FACS analyses of Jurkat, L428, and L1236 cells after 24 hours of combined treatment with CHX and Fas-agonistic mAb CH11. Jurkat, L1236, and L428 cells (5 × 10⁵) were incubated for 24 hours with varying concentrations of CHX (1 μg/ml for Jurkat cells, 10 μg/ml for both L1236 and L428 cells), 100 ng/ml agonistic anti-Fas mAb CH11 or the IgM-isotype control mAb. The cells were incubated with phycoerythrin-labeled Annexin V stained with propidium iodide and submitted to FACS analyses. 10,000 events were recorded. Twenty percent of dots are shown. Percentages of apoptotic cells are indicated. A: Jurkat cells after a 24-hour treatment with 1 μg/ml of CHX and an isotype mAb. B: Jurkat cells after a 24-hour treatment with 1 μg/ml of CHX and 100 ng/ml of CH11. C: L428 cells after a 24-hour treatment with 10 μg/ml of CHX and an isotype mAb. D: L428 cells after a 24-hour treatment with 10 μg/ml of CHX and 100 ng/ml of CH11. E: L1236 cells after a 24-hour treatment with 10 μg/ml of CHX and an isotype-matched control mAb. F: L1236 cells after a 24-hour treatment with 10 μg/ml of CHX and 100 ng/ml of CH11.

Figure 6.

c-FLIP protein is expressed in HRS cells in HD-involved tissue.

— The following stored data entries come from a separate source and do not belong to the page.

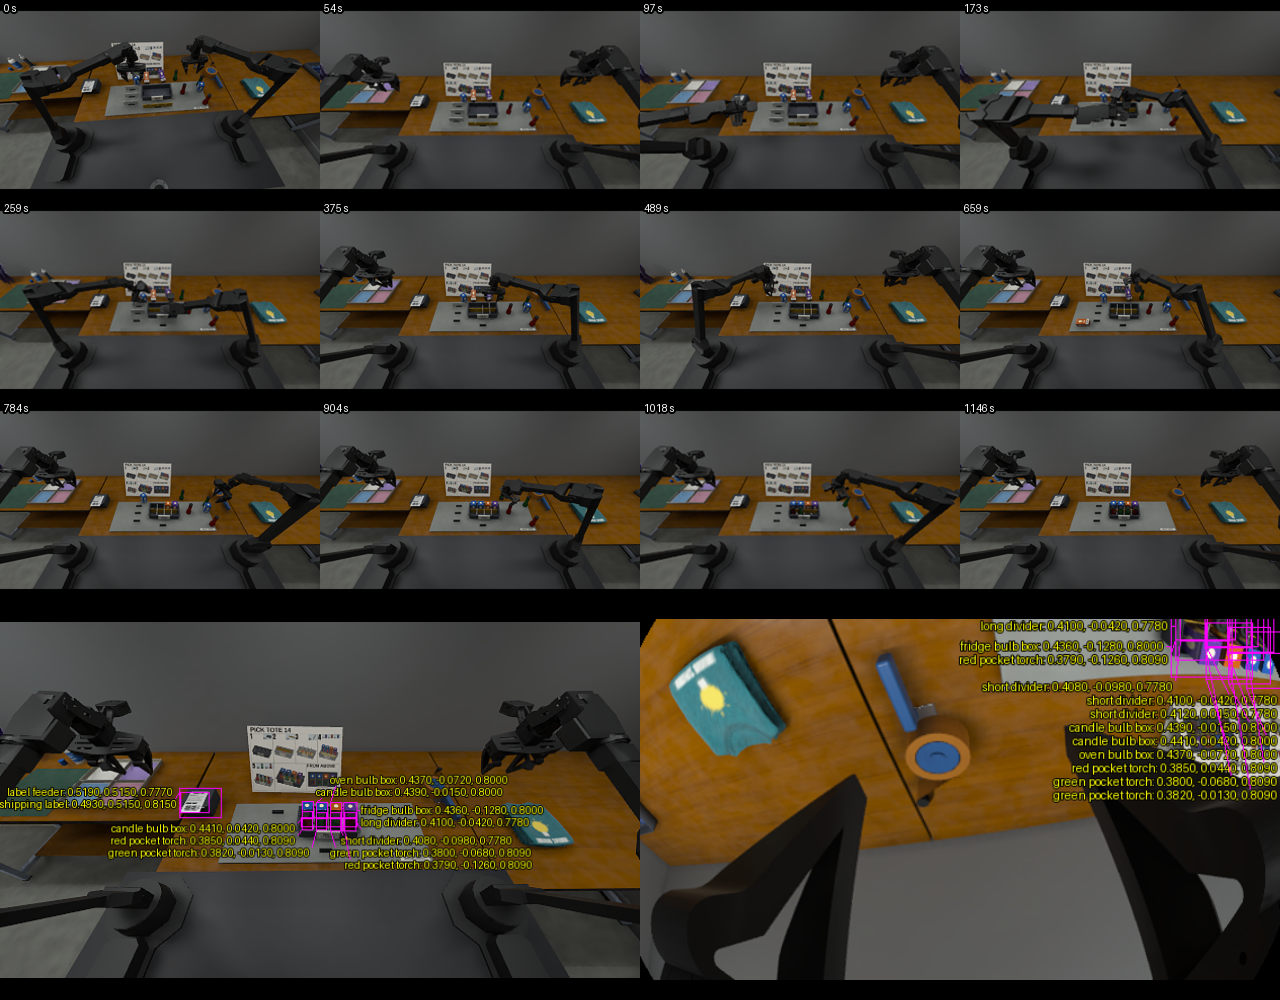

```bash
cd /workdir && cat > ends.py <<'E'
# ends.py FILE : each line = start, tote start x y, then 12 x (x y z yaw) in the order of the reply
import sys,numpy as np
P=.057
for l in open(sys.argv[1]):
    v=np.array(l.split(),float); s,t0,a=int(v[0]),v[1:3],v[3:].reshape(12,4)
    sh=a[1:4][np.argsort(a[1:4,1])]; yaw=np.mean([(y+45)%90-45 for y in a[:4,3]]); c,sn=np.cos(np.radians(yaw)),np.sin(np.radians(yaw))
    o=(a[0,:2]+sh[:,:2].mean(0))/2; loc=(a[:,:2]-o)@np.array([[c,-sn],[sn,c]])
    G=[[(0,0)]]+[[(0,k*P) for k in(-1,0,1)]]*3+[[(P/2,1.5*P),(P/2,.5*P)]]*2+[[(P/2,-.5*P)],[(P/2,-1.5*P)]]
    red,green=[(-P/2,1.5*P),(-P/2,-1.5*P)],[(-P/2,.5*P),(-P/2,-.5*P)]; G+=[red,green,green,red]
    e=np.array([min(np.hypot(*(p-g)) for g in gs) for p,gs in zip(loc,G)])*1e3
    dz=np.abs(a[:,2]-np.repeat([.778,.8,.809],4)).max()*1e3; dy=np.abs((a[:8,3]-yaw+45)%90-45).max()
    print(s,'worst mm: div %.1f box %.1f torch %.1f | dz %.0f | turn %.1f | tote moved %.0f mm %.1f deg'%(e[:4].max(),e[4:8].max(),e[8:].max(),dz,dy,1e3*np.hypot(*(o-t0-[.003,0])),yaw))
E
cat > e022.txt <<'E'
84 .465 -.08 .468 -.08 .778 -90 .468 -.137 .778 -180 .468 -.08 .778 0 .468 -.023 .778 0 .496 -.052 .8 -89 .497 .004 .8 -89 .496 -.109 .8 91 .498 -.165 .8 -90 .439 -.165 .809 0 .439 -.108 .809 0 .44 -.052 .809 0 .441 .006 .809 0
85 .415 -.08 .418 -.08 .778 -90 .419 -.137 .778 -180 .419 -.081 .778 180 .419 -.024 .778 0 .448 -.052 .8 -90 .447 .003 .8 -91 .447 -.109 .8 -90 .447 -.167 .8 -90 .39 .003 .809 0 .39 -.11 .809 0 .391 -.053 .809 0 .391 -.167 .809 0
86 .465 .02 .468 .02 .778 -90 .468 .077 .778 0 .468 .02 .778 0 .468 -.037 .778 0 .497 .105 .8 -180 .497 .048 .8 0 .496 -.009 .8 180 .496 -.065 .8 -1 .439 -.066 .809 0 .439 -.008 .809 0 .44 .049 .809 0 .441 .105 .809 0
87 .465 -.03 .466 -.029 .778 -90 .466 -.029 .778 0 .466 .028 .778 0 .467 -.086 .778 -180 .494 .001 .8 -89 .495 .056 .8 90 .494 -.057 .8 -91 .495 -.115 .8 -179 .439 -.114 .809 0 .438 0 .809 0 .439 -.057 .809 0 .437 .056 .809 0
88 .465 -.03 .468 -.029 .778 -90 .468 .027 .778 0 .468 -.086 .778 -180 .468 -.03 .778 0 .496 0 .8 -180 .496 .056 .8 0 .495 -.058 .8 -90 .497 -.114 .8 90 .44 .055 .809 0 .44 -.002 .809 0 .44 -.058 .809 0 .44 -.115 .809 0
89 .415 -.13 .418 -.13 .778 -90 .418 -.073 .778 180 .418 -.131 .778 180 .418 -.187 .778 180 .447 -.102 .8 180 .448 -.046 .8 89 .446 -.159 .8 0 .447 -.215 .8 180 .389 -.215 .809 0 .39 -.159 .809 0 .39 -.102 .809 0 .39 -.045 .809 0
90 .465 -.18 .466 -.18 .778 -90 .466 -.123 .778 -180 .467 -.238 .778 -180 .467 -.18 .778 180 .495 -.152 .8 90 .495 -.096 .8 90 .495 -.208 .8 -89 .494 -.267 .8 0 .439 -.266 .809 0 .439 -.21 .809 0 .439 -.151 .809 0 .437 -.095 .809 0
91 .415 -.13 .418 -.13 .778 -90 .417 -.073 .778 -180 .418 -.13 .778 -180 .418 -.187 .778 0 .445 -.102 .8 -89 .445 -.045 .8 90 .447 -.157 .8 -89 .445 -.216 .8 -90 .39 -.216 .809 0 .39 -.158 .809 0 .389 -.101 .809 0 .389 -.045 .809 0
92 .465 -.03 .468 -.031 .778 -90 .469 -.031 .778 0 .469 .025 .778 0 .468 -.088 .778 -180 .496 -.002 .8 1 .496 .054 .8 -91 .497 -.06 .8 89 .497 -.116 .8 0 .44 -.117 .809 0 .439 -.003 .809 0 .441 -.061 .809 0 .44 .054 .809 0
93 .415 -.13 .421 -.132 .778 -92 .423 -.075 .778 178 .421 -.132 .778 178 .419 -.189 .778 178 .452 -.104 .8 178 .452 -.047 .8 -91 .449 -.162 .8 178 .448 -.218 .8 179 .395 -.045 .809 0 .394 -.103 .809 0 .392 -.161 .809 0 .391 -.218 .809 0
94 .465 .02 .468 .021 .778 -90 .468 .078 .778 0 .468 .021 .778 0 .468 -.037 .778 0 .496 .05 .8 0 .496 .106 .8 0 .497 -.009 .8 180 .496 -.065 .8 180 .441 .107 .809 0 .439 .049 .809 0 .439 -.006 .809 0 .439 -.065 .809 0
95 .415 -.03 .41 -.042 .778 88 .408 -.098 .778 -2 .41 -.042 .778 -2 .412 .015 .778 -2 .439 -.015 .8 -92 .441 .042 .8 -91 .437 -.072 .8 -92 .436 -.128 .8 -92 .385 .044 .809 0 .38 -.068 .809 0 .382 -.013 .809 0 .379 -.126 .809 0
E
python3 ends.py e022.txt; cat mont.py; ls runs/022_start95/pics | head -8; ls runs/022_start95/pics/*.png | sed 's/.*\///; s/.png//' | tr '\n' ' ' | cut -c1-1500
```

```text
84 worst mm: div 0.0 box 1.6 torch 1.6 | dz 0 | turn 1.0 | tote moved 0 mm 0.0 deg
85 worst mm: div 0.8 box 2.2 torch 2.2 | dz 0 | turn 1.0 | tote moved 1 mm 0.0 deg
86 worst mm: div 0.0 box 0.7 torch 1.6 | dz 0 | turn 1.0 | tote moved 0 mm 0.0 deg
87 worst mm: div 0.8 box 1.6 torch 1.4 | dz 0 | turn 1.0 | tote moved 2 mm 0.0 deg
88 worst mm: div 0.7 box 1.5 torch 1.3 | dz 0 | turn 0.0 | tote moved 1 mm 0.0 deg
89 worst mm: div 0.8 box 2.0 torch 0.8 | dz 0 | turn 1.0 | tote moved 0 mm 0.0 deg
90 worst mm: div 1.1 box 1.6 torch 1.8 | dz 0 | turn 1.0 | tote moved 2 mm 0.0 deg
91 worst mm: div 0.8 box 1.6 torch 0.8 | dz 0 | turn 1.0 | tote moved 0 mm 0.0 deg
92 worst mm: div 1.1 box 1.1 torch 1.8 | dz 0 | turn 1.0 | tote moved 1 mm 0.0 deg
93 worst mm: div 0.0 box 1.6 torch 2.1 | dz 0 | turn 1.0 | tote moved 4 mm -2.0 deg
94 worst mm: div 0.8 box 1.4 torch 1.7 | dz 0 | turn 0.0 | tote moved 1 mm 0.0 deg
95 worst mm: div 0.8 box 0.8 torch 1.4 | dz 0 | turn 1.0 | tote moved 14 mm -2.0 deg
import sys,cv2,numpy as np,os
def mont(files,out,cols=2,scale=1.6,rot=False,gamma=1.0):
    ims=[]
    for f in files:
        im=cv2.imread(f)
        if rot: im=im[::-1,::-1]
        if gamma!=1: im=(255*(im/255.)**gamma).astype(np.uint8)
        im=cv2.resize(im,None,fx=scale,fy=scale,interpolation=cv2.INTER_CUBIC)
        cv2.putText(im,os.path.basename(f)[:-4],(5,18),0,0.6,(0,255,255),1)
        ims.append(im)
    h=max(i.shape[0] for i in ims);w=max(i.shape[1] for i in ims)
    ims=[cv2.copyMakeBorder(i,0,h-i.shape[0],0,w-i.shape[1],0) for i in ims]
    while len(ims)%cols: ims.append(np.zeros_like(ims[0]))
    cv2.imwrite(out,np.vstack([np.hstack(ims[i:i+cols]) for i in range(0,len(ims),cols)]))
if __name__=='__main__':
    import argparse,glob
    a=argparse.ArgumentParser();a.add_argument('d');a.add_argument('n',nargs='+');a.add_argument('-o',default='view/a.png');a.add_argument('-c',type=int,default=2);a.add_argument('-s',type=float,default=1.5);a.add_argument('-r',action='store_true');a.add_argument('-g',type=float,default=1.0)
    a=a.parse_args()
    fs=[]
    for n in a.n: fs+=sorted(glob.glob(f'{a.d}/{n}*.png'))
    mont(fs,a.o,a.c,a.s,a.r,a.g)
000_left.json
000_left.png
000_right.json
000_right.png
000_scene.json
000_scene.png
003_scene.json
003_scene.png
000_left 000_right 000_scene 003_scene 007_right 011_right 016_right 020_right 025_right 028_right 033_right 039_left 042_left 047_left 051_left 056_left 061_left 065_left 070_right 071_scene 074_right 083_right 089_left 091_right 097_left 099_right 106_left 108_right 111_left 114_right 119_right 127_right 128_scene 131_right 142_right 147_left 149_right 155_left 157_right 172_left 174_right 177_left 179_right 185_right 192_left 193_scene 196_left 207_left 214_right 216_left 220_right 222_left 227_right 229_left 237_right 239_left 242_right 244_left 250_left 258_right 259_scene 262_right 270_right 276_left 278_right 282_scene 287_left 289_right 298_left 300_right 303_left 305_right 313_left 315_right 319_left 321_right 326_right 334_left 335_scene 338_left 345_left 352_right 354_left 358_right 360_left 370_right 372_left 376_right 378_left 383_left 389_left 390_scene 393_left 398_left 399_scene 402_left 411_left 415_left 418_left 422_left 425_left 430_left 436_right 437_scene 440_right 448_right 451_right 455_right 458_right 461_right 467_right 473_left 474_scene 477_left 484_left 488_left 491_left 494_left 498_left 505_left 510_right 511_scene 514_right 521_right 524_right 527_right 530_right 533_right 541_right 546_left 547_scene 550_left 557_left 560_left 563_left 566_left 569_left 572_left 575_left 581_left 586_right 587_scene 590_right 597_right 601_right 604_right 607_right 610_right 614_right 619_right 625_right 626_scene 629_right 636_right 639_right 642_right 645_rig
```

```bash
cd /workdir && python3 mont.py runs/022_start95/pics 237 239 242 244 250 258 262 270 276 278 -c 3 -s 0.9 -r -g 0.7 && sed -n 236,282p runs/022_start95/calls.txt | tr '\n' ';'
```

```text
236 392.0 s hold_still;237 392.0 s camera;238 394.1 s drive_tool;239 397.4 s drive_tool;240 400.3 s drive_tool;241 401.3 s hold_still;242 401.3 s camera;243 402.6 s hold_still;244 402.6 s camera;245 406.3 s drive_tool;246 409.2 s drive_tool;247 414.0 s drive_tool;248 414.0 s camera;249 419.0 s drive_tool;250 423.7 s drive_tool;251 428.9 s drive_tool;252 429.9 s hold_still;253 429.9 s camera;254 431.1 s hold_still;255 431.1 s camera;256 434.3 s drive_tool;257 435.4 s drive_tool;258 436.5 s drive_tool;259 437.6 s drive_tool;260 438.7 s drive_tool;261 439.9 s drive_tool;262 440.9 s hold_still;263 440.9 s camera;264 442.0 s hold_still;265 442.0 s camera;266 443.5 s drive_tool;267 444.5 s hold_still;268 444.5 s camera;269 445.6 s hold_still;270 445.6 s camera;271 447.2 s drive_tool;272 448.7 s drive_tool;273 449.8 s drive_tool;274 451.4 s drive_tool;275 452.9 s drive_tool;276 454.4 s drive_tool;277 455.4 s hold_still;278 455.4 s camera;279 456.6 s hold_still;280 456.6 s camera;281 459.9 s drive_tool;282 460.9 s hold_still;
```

Serial sections from HD-involved tissues were stained either with a polyclonal anti-c-FLIP antibody or an anti-CD30 mAb to show HRS cells and then counterstained with hemalaun. The number of c-FLIP⁺ cells was estimated and compared to the number of CD30⁺ cells. Cases with 75 to 100% of HRS cells being positive for c-FLIP were categorized as ++, whereas cases with 25 to 75% of c-FLIP⁺ HRS cells were classified as +. Striated muscle tissue and GCs served as positive controls. A: Primary HD case stained with c-FLIP Ab showing one HRS cell. B: Primary HD case stained with a polyclonal c-FLIP Ab showing two HRS cells surrounded by lymphoid cells. C: Specimen of striated muscle tissue infiltrated by a B cell non-Hodgkin’s lymphoma stained with polyclonal c-FLIP Ab. D: Reactive lymph node with three GCs and vascular endothelial cells stained with polyclonal c-FLIP Ab. Original magnifications: ×200 (A); ×400 (B); ×100 (C and D).